February 20, 1912
From 8-year old Hilda’s diary:
A lot of ladies were here when I got home from school today. Older ladies! So I took my sewing to the parlor and sat on my little stool behind the piano. I love to hear the ladies talk when they forget that I am in the room. It is so different than when they remember. Mrs. Leon said that her husband doesn’t give her any peace at night and Mrs. Fox said she was lucky that it was only at night. Then after a while they all went into the dining room for a Kafe Klatch and then we had some homemade tarts and strudel from the bakery and lots of cookies That’s when they noticed me and made a fuss about nothing. I have always to promise Aunt Tillie or Grandmother that I won’t spoil my appetite for dinner and then I eat just what I like anyhow, as they are so busy with their friends they don’t really watch me and if I have a dress on with a pocket in it, I can slip in a few cookies and have a party with Sherry in my room after dinner.
In Hilda’s entry today, we again see how she devoloped a voice that at times seems very advanced for her age. In a house full of adults, she was often in the background soaking up every word being said. She may not have understood everything, but sensed when things being said (or unsaid) were important.

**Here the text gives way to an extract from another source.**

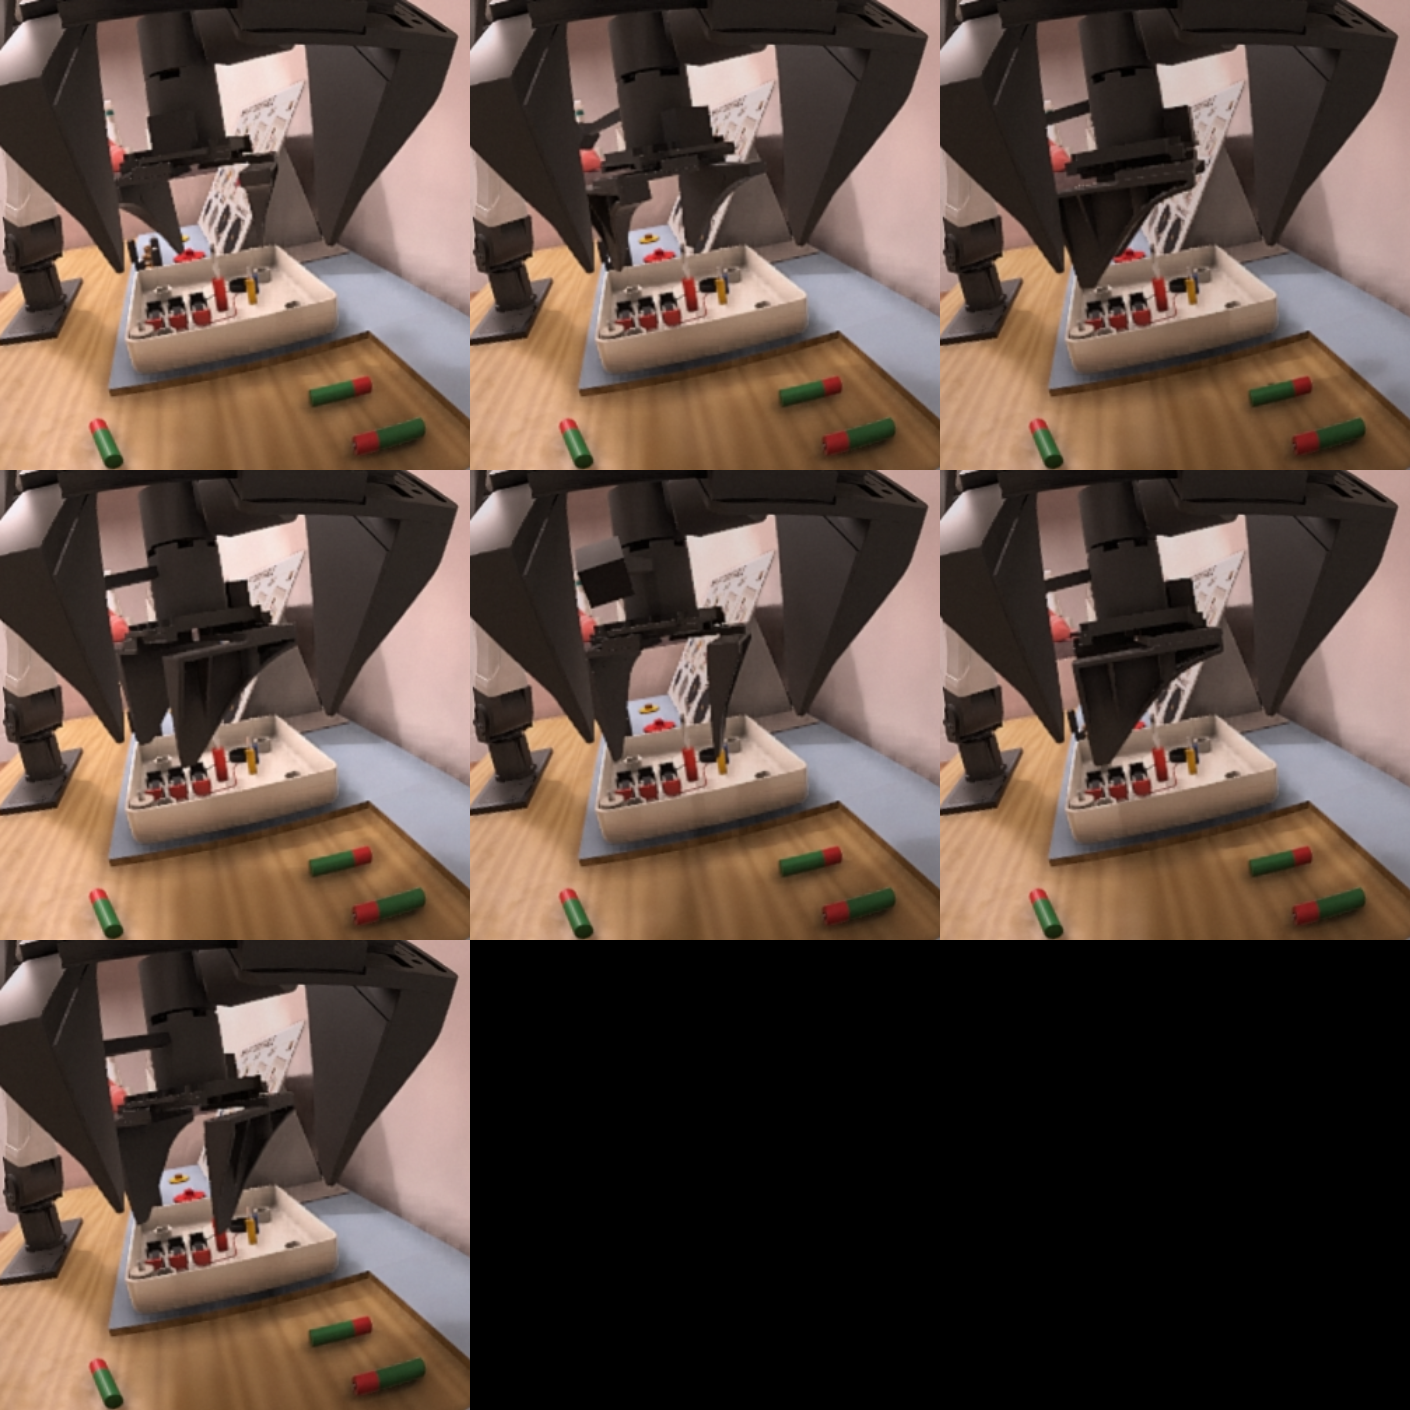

Her comments remind me of a summer I worked at a pre-school. One very confident 3-year old stood with her hands on her hips and responded to something she didn’t like by asserting: “That’s a bunch of baloney!” Even in 1978, that was an out-dated phrase, but it flowed easily from her mouth, obviously something she heard in her house on a regular basis. I am currently reading Vivian Gornick’s “Fierce Attachments, a memoir about her complicated relationship with her mother. She says: “Sometimes I think I was born saying, ‘That’s ridiculous.’ Gornick says it in response to just about any situation. As a mature adult, she runs into an old friend who hadn’t seen her since she was 13 who asks if she still says it. She does.